O Museu de Houston é um projeto de Mies van der Rohe. Suas galerias monumentais deram respiração singular à pulsação cromática da virada dos anos 50 para os 60, dos Bilaterais ao Grande Núcleo. É impressionante o frescor destas peças, que vibram ensolaradas com uma energia sempre renovada. Muitas obras foram restauradas pelos técnicos do museu texano e chegam a público pela primeira vez. Logo depois dos já conhecidos metaesquemas há uma sala magnífica com as pinturas e bilaterais brancos. Jamais vistos nesta quantidade, esta série branca mostra o diálogo aberto de Oiticica com Malevich, em que a projeção do plano e a sensibilidade tátil do branco como cor-luz-matéria se integram e se fortalecem. A materialidade da pintura e sua energia cromática não se excluem. A cor é matéria, ela vibra com as pinceladas, e ela é pulsação luminosa, criando um campo de ação que se expande no espaço. Esta dimensão de matéria da cor, sua densidade pigmentar e seus matizes de luz surgem pelo movimento e espessura das pinceladas. Sobressai assim uma vontade desidealizante de trazer a cor e a forma geométrica para sua dimensão tátil.

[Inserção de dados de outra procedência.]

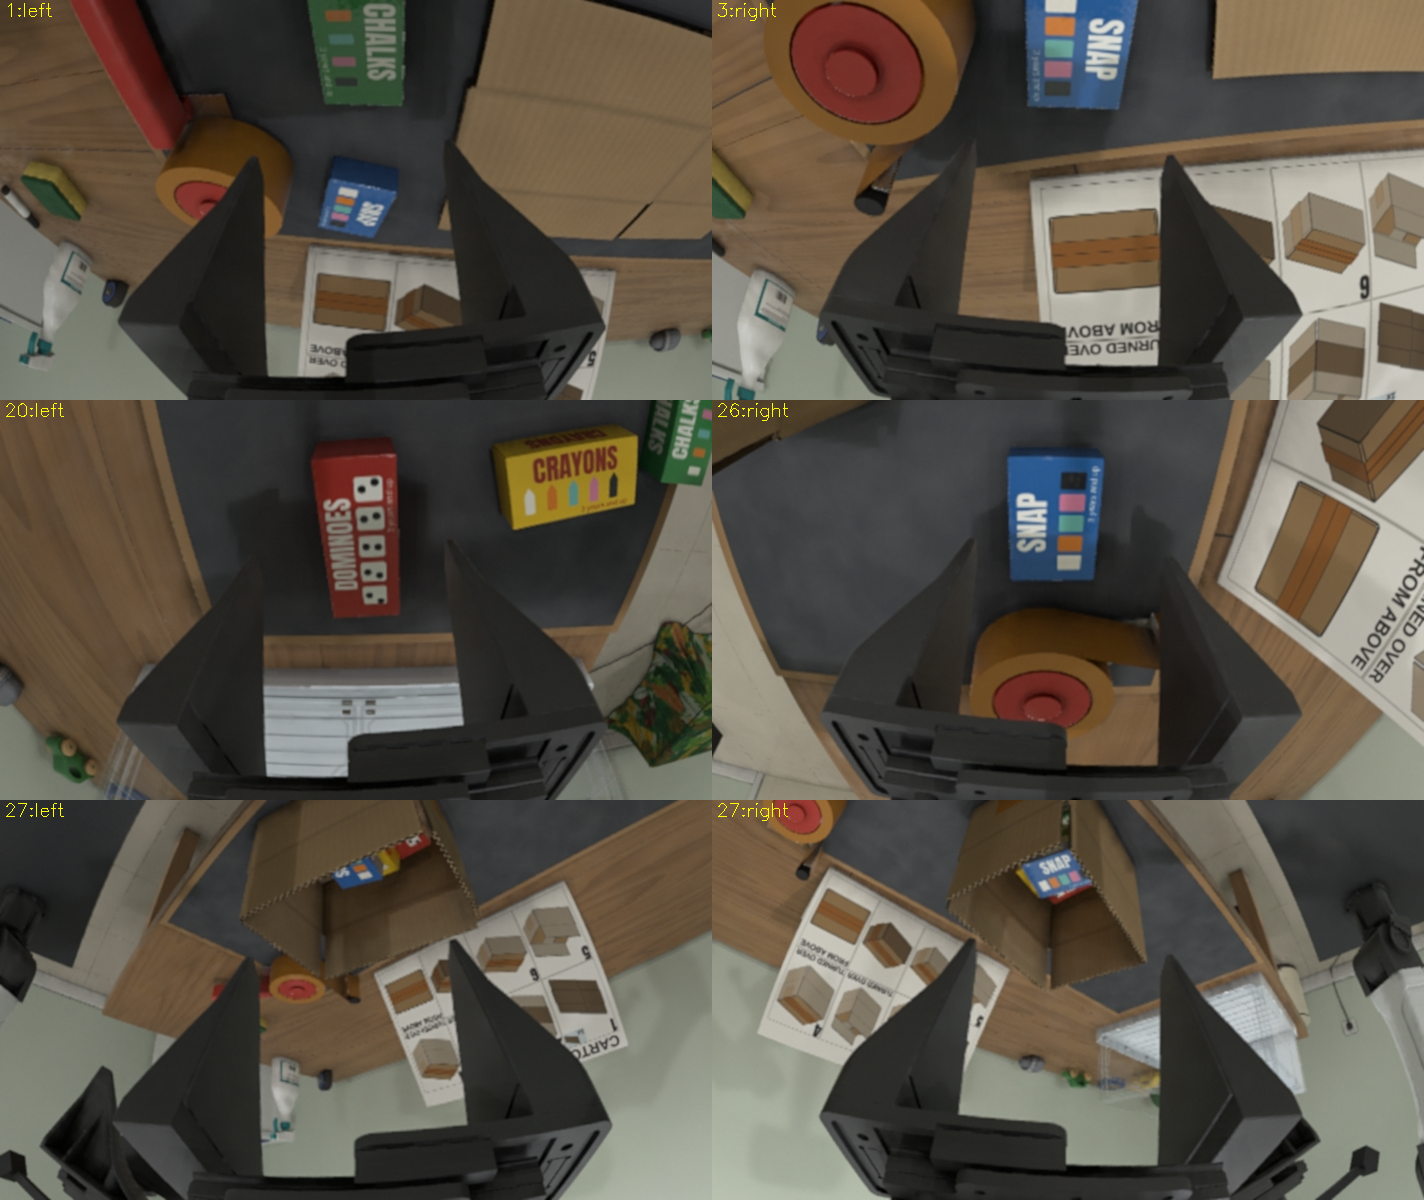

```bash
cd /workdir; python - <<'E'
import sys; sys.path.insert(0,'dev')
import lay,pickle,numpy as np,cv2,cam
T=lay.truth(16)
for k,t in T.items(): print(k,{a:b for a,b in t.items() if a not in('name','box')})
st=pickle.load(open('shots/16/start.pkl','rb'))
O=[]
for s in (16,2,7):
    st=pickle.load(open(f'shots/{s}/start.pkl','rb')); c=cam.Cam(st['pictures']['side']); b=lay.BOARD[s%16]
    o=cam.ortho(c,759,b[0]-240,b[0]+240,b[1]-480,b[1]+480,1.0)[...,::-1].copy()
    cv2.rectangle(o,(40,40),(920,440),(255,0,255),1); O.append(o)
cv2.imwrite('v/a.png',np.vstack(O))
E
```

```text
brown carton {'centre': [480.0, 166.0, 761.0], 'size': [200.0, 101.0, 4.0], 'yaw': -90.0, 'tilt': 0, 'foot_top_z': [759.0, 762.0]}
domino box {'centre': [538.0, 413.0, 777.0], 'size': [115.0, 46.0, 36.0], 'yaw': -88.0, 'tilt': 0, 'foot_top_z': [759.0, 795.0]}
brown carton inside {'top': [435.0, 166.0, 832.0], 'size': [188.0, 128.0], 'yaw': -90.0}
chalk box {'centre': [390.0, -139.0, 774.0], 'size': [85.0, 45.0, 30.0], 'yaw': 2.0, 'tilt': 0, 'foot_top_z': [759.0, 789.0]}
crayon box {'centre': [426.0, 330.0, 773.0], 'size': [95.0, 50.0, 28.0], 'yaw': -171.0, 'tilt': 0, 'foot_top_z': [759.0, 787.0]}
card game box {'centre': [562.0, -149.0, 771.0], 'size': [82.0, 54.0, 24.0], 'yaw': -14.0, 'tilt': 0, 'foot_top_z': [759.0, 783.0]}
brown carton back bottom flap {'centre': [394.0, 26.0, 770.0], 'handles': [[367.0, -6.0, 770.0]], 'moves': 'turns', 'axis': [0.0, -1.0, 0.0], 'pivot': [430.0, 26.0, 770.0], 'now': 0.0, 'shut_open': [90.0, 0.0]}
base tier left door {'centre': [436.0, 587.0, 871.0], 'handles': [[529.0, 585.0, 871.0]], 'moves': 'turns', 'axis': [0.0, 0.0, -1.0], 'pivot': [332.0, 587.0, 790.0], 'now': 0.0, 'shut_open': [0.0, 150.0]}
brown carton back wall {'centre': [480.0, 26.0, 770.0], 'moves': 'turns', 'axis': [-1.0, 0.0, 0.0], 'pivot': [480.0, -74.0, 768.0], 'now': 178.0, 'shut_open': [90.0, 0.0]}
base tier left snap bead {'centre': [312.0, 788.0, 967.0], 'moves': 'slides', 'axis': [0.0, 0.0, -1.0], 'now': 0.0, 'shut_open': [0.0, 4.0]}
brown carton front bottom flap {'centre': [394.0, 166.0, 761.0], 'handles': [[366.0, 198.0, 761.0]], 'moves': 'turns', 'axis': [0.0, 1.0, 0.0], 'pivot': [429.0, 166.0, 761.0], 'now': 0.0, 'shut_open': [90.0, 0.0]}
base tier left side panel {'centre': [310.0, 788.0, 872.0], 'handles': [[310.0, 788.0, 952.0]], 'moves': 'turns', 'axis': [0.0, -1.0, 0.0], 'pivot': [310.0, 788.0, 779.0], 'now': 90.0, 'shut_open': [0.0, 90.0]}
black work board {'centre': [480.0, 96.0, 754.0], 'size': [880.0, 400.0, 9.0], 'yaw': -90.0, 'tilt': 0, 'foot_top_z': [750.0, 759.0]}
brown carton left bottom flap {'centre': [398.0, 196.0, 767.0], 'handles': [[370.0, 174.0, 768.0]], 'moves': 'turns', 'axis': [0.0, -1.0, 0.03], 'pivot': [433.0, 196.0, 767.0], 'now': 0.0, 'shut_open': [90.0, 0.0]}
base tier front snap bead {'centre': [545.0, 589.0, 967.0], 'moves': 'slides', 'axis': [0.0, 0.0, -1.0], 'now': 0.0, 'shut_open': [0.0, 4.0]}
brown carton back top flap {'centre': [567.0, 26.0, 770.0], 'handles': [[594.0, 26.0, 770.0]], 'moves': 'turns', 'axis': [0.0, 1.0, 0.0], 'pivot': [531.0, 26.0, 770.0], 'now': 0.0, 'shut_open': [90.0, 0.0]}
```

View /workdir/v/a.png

A passagem dos relevos espaciais, para as invenções, os bólides e o grande núcleo, culminando nos parangolés, dá toda a envergadura experimental da cor na obra de Oiticica. Entre os anos 1958 e 1964 sua poética sintetizou toda a experiência moderna da cor e a deslocou através da apropriação de novos materiais. Se em Rauschenberg podemos ver uma fusão peculiar da potência plástica de Picasso com a derrisão de Duchamp, em Oiticica, mais ou menos na mesma época, juntam-se a ambição construtiva de Mondrian com a materialidade caótica de Kurt Schwitters. Sem perda de rigor, e distante do contexto utópico do neoplasticismo, ele trouxe o ideário construtivo para o chão precário da realidade brasileira. O deslocamento em direção à informalidade aponta para a difícil questão de uma identidade cultural forjada fora dos parâmetros nacionalistas. Não se trata de reduzir Oiticica à questão da identidade ou da brasilidade, isso seria lamentável, mas de perceber até que ponto o atravessamento de uma realidade específica produziu um desvio singular em sua poética. Não há um abandono do diálogo "universalista", com toda uma tradição moderna indispensável, mas um reposicionamento da sua energia visual/sensorial pela contaminação de um corpo (do artista e da obra) tocado por uma situação específica de improvisação e precariedade. A equação vanguarda e subdesenvolvimento, tão cara à época, encontrou em Oiticica uma energia experimental dilacerante e radical, capaz de precarizar a forma para abri-la à processualidade e ao contato com o outro. O chão de brita do Grande Núcleo reverbera o diálogo tenso das invenções e dos bólides.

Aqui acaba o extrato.